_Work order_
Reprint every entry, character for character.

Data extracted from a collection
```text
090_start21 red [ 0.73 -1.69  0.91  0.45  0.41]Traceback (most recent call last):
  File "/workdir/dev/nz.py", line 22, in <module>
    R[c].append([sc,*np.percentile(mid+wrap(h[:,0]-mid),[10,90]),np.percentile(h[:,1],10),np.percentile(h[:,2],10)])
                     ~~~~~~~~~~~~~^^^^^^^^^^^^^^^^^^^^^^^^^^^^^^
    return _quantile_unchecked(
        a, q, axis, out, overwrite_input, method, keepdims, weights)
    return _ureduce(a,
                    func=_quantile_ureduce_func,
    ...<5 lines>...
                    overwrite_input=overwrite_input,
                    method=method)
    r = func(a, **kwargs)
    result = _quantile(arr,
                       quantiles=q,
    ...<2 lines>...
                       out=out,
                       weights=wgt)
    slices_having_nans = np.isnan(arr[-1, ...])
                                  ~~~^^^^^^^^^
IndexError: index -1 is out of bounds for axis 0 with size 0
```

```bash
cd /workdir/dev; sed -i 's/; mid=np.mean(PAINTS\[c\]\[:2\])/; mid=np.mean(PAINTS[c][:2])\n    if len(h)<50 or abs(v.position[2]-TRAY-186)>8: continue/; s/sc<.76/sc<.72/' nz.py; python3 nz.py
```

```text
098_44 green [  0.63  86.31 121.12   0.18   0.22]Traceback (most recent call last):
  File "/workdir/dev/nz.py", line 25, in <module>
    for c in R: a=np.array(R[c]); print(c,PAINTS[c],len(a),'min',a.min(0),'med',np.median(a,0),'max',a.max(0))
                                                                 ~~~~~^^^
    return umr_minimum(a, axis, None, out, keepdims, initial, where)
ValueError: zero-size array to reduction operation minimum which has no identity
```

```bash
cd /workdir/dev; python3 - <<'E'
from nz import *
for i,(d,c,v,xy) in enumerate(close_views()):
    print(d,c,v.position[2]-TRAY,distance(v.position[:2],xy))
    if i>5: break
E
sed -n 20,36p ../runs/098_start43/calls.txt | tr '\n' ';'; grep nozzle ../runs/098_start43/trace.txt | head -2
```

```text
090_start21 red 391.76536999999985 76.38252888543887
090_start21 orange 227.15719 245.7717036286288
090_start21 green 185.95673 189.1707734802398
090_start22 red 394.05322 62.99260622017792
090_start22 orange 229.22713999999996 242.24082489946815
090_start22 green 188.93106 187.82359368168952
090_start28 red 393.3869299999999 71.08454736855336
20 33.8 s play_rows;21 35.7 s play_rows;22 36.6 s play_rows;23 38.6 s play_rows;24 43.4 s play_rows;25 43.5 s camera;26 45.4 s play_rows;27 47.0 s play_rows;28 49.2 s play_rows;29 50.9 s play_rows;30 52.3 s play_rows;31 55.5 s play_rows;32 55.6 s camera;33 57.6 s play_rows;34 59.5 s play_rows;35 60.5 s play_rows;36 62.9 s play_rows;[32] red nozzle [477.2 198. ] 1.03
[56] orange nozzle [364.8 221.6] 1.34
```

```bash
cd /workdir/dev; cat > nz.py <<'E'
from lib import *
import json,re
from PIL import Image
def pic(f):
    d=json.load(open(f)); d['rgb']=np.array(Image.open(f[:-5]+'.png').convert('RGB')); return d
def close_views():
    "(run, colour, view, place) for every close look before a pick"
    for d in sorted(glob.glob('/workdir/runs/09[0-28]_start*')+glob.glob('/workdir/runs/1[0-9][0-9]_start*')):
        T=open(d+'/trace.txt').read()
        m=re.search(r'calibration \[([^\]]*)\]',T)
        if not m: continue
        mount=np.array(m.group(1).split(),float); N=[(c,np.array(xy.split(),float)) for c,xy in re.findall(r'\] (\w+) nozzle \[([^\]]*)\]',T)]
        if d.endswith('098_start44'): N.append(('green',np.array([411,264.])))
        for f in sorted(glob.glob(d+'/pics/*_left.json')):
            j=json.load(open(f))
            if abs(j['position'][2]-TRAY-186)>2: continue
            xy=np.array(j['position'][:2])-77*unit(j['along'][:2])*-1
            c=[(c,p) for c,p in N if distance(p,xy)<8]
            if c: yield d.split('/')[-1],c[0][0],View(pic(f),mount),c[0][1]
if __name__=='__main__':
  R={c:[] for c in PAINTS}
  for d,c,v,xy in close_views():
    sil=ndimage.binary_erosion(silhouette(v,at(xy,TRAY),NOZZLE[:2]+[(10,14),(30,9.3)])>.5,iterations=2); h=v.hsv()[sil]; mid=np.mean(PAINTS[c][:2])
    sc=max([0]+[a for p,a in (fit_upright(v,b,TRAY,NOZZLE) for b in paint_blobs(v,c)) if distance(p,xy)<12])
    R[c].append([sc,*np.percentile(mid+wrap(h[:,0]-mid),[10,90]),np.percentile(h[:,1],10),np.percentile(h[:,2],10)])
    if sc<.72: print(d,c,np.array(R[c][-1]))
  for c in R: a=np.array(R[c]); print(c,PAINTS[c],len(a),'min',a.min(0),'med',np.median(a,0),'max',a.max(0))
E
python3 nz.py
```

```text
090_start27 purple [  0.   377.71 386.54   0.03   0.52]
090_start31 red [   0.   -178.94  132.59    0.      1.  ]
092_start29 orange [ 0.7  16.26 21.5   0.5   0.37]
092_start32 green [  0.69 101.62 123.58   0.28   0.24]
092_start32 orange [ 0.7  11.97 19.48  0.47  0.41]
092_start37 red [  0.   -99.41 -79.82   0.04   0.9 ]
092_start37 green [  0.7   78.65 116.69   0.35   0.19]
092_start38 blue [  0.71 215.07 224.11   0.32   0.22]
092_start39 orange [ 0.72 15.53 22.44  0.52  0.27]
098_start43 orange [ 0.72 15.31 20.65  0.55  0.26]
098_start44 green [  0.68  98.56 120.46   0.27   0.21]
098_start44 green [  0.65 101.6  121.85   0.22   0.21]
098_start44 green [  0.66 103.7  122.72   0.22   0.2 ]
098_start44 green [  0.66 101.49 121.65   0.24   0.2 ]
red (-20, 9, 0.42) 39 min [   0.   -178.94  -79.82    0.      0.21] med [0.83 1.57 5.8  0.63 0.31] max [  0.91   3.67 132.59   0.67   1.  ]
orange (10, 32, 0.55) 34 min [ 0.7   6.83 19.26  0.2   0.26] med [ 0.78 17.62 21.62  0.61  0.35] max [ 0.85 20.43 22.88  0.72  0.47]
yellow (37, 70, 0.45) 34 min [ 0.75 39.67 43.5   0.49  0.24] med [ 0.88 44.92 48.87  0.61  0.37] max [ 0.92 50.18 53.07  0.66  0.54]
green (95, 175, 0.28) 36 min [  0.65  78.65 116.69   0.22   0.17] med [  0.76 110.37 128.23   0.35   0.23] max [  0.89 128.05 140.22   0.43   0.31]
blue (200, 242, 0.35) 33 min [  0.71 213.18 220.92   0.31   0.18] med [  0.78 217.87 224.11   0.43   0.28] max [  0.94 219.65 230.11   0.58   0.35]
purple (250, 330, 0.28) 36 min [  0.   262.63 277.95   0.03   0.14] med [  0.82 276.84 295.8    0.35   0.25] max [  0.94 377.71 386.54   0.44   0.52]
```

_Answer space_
```text
090_start21 red [ 0.73 -1.69  0.91  0.45  0.41]Traceback (most recent call last):
  File "/workdir/dev/nz.py", line 22, in <module>
    R[c].append([sc,*np.percentile(mid+wrap(h[:,0]-mid),[10,90]),np.percentile(h[:,1],10),np.percentile(h[:,2],10)])
                     ~~~~~~~~~~~~~^^^^^^^^^^^^^^^^^^^^^^^^^^^^^^
    return _quantile_unchecked(
        a, q, axis, out, overwrite_input, method, keepdims, weights)
    return _ureduce(a,
                    func=_quantile_ureduce_func,
    ...<5 lines>...
                    overwrite_input=overwrite_input,
                    method=method)
    r = func(a, **kwargs)
    result = _quantile(arr,
                       quantiles=q,
    ...<2 lines>...
                       out=out,
                       weights=wgt)
    slices_having_nans = np.isnan(arr[-1, ...])
                                  ~~~^^^^^^^^^
IndexError: index -1 is out of bounds for axis 0 with size 0
```

```bash
cd /workdir/dev; sed -i 's/; mid=np.mean(PAINTS\[c\]\[:2\])/; mid=np.mean(PAINTS[c][:2])\n    if len(h)<50 or abs(v.position[2]-TRAY-186)>8: continue/; s/sc<.76/sc<.72/' nz.py; python3 nz.py
```

```text
098_44 green [  0.63  86.31 121.12   0.18   0.22]Traceback (most recent call last):
  File "/workdir/dev/nz.py", line 25, in <module>
    for c in R: a=np.array(R[c]); print(c,PAINTS[c],len(a),'min',a.min(0),'med',np.median(a,0),'max',a.max(0))
                                                                 ~~~~~^^^
    return umr_minimum(a, axis, None, out, keepdims, initial, where)
ValueError: zero-size array to reduction operation minimum which has no identity
```

```bash
cd /workdir/dev; python3 - <<'E'
from nz import *
for i,(d,c,v,xy) in enumerate(close_views()):
    print(d,c,v.position[2]-TRAY,distance(v.position[:2],xy))
    if i>5: break
E
sed -n 20,36p ../runs/098_start43/calls.txt | tr '\n' ';'; grep nozzle ../runs/098_start43/trace.txt | head -2
```

```text
090_start21 red 391.76536999999985 76.38252888543887
090_start21 orange 227.15719 245.7717036286288
090_start21 green 185.95673 189.1707734802398
090_start22 red 394.05322 62.99260622017792
090_start22 orange 229.22713999999996 242.24082489946815
090_start22 green 188.93106 187.82359368168952
090_start28 red 393.3869299999999 71.08454736855336
20 33.8 s play_rows;21 35.7 s play_rows;22 36.6 s play_rows;23 38.6 s play_rows;24 43.4 s play_rows;25 43.5 s camera;26 45.4 s play_rows;27 47.0 s play_rows;28 49.2 s play_rows;29 50.9 s play_rows;30 52.3 s play_rows;31 55.5 s play_rows;32 55.6 s camera;33 57.6 s play_rows;34 59.5 s play_rows;35 60.5 s play_rows;36 62.9 s play_rows;[32] red nozzle [477.2 198. ] 1.03
[56] orange nozzle [364.8 221.6] 1.34
```

```bash
cd /workdir/dev; cat > nz.py <<'E'
from lib import *
import json,re
from PIL import Image
def pic(f):
    d=json.load(open(f)); d['rgb']=np.array(Image.open(f[:-5]+'.png').convert('RGB')); return d
def close_views():
    "(run, colour, view, place) for every close look before a pick"
    for d in sorted(glob.glob('/workdir/runs/09[0-28]_start*')+glob.glob('/workdir/runs/1[0-9][0-9]_start*')):
        T=open(d+'/trace.txt').read()
        m=re.search(r'calibration \[([^\]]*)\]',T)
        if not m: continue
        mount=np.array(m.group(1).split(),float); N=[(c,np.array(xy.split(),float)) for c,xy in re.findall(r'\] (\w+) nozzle \[([^\]]*)\]',T)]
        if d.endswith('098_start44'): N.append(('green',np.array([411,264.])))
        for f in sorted(glob.glob(d+'/pics/*_left.json')):
            j=json.load(open(f))
            if abs(j['position'][2]-TRAY-186)>2: continue
            xy=np.array(j['position'][:2])-77*unit(j['along'][:2])*-1
            c=[(c,p) for c,p in N if distance(p,xy)<8]
            if c: yield d.split('/')[-1],c[0][0],View(pic(f),mount),c[0][1]
if __name__=='__main__':
  R={c:[] for c in PAINTS}
  for d,c,v,xy in close_views():
    sil=ndimage.binary_erosion(silhouette(v,at(xy,TRAY),NOZZLE[:2]+[(10,14),(30,9.3)])>.5,iterations=2); h=v.hsv()[sil]; mid=np.mean(PAINTS[c][:2])
    sc=max([0]+[a for p,a in (fit_upright(v,b,TRAY,NOZZLE) for b in paint_blobs(v,c)) if distance(p,xy)<12])
    R[c].append([sc,*np.percentile(mid+wrap(h[:,0]-mid),[10,90]),np.percentile(h[:,1],10),np.percentile(h[:,2],10)])
    if sc<.72: print(d,c,np.array(R[c][-1]))
  for c in R: a=np.array(R[c]); print(c,PAINTS[c],len(a),'min',a.min(0),'med',np.median(a,0),'max',a.max(0))
E
python3 nz.py
```

```text
090_start27 purple [  0.   377.71 386.54   0.03   0.52]
090_start31 red [   0.   -178.94  132.59    0.      1.  ]
092_start29 orange [ 0.7  16.26 21.5   0.5   0.37]
092_start32 green [  0.69 101.62 123.58   0.28   0.24]
092_start32 orange [ 0.7  11.97 19.48  0.47  0.41]
092_start37 red [  0.   -99.41 -79.82   0.04   0.9 ]
092_start37 green [  0.7   78.65 116.69   0.35   0.19]
092_start38 blue [  0.71 215.07 224.11   0.32   0.22]
092_start39 orange [ 0.72 15.53 22.44  0.52  0.27]
098_start43 orange [ 0.72 15.31 20.65  0.55  0.26]
098_start44 green [  0.68  98.56 120.46   0.27   0.21]
098_start44 green [  0.65 101.6  121.85   0.22   0.21]
098_start44 green [  0.66 103.7  122.72   0.22   0.2 ]
098_start44 green [  0.66 101.49 121.65   0.24   0.2 ]
red (-20, 9, 0.42) 39 min [   0.   -178.94  -79.82    0.      0.21] med [0.83 1.57 5.8  0.63 0.31] max [  0.91   3.67 132.59   0.67   1.  ]
orange (10, 32, 0.55) 34 min [ 0.7   6.83 19.26  0.2   0.26] med [ 0.78 17.62 21.62  0.61  0.35] max [ 0.85 20.43 22.88  0.72  0.47]
yellow (37, 70, 0.45) 34 min [ 0.75 39.67 43.5   0.49  0.24] med [ 0.88 44.92 48.87  0.61  0.37] max [ 0.92 50.18 53.07  0.66  0.54]
green (95, 175, 0.28) 36 min [  0.65  78.65 116.69   0.22   0.17] med [  0.76 110.37 128.23   0.35   0.23] max [  0.89 128.05 140.22   0.43   0.31]
blue (200, 242, 0.35) 33 min [  0.71 213.18 220.92   0.31   0.18] med [  0.78 217.87 224.11   0.43   0.28] max [  0.94 219.65 230.11   0.58   0.35]
purple (250, 330, 0.28) 36 min [  0.   262.63 277.95   0.03   0.14] med [  0.82 276.84 295.8    0.35   0.25] max [  0.94 377.71 386.54   0.44   0.52]
```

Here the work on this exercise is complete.